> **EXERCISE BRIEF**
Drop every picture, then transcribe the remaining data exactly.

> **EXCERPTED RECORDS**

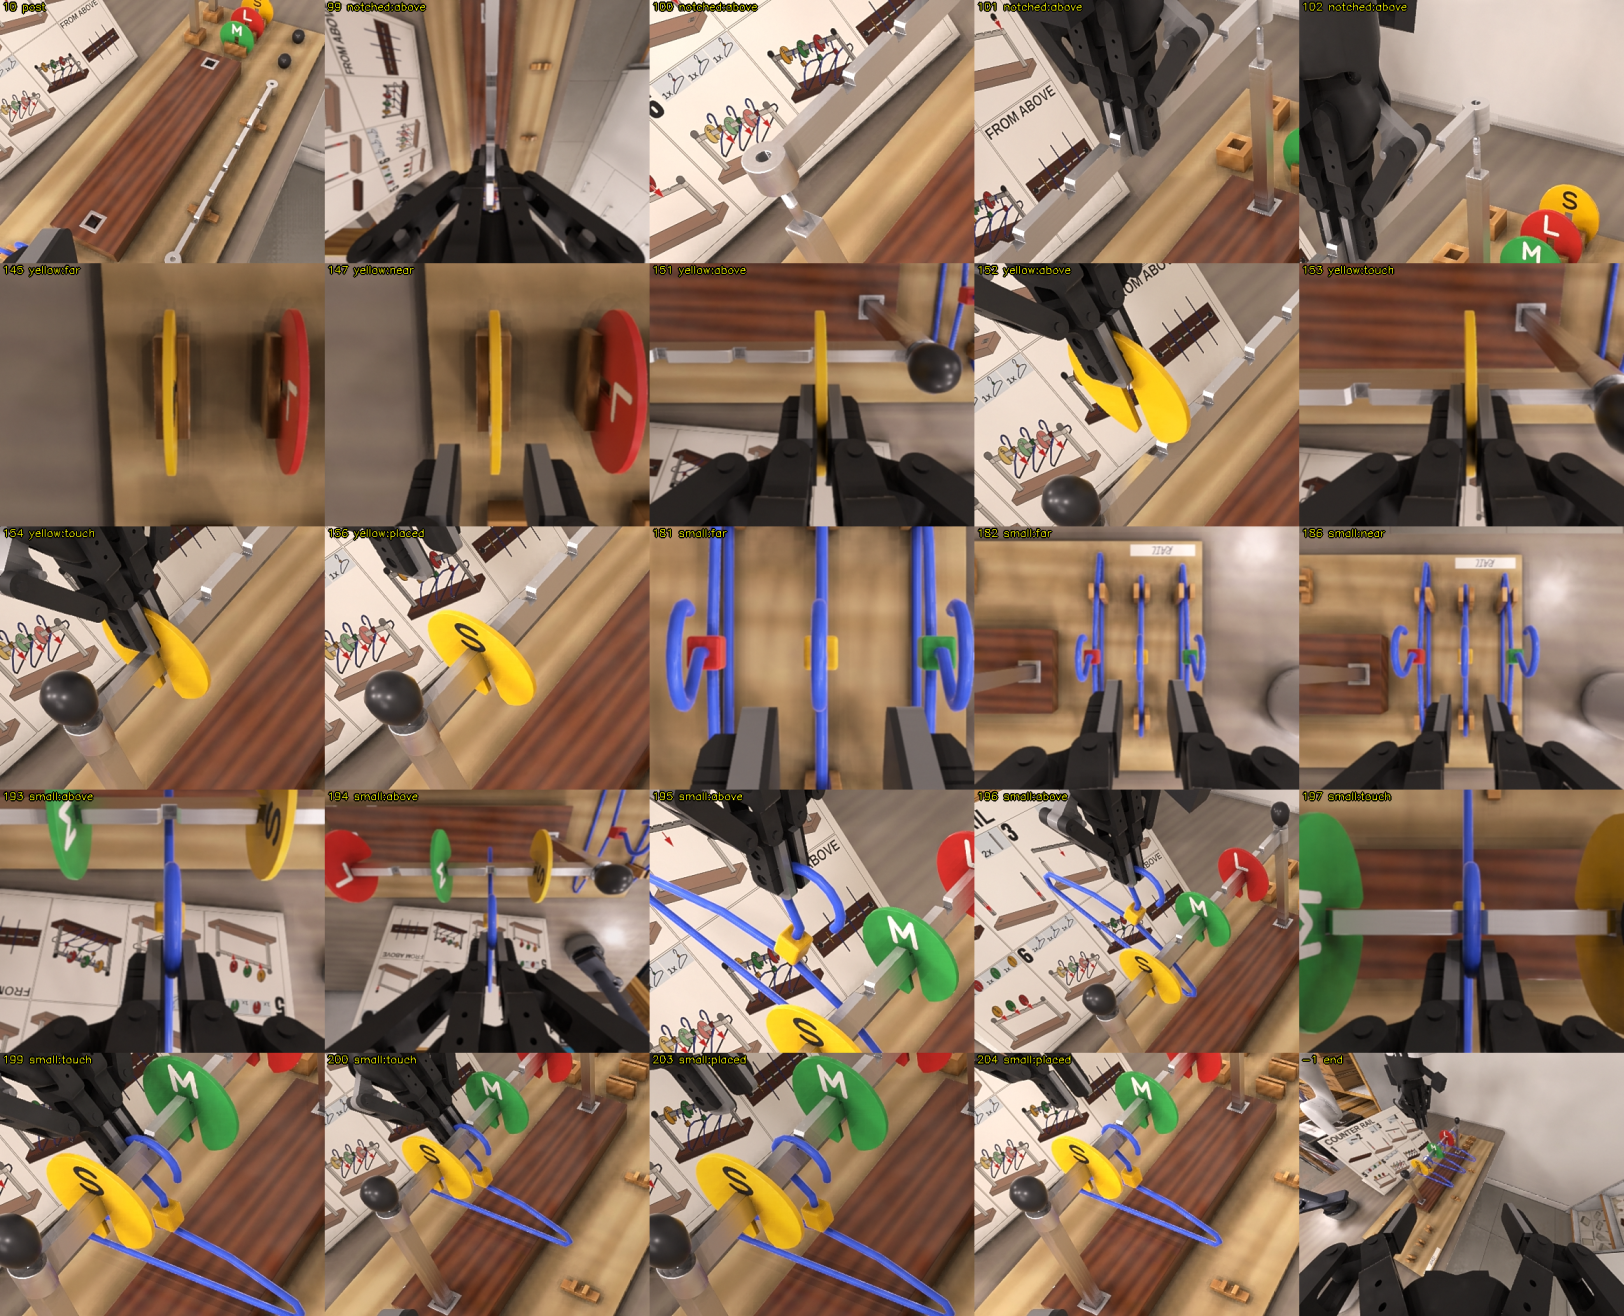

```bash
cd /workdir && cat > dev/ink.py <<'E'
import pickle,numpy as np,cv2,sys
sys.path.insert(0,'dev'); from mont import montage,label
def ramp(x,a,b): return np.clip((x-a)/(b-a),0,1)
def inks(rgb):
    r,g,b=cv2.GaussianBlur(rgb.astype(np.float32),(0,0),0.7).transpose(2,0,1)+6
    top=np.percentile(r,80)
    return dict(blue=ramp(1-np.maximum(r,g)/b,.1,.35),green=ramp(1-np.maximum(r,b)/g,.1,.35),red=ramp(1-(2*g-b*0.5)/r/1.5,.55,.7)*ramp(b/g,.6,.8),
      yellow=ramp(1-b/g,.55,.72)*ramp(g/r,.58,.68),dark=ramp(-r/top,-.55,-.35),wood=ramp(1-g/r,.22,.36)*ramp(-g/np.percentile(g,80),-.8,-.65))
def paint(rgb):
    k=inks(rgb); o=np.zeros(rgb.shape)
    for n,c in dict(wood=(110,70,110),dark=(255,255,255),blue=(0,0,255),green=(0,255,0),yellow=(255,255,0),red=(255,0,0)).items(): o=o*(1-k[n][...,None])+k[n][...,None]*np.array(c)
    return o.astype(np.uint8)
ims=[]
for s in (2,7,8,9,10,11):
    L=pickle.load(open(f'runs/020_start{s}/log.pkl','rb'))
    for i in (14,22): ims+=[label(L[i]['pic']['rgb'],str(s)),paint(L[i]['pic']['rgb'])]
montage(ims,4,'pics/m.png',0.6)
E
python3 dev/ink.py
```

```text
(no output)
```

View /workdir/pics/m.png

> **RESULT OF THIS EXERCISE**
```bash
cd /workdir && cat > dev/ink.py <<'E'
import pickle,numpy as np,cv2,sys
sys.path.insert(0,'dev'); from mont import montage,label
def ramp(x,a,b): return np.clip((x-a)/(b-a),0,1)
def inks(rgb):
    r,g,b=cv2.GaussianBlur(rgb.astype(np.float32),(0,0),0.7).transpose(2,0,1)+6
    top=np.percentile(r,80)
    return dict(blue=ramp(1-np.maximum(r,g)/b,.1,.35),green=ramp(1-np.maximum(r,b)/g,.1,.35),red=ramp(1-(2*g-b*0.5)/r/1.5,.55,.7)*ramp(b/g,.6,.8),
      yellow=ramp(1-b/g,.55,.72)*ramp(g/r,.58,.68),dark=ramp(-r/top,-.55,-.35),wood=ramp(1-g/r,.22,.36)*ramp(-g/np.percentile(g,80),-.8,-.65))
def paint(rgb):
    k=inks(rgb); o=np.zeros(rgb.shape)
    for n,c in dict(wood=(110,70,110),dark=(255,255,255),blue=(0,0,255),green=(0,255,0),yellow=(255,255,0),red=(255,0,0)).items(): o=o*(1-k[n][...,None])+k[n][...,None]*np.array(c)
    return o.astype(np.uint8)
ims=[]
for s in (2,7,8,9,10,11):
    L=pickle.load(open(f'runs/020_start{s}/log.pkl','rb'))
    for i in (14,22): ims+=[label(L[i]['pic']['rgb'],str(s)),paint(L[i]['pic']['rgb'])]
montage(ims,4,'pics/m.png',0.6)
E
python3 dev/ink.py
```

```text
(no output)
```

View /workdir/pics/m.png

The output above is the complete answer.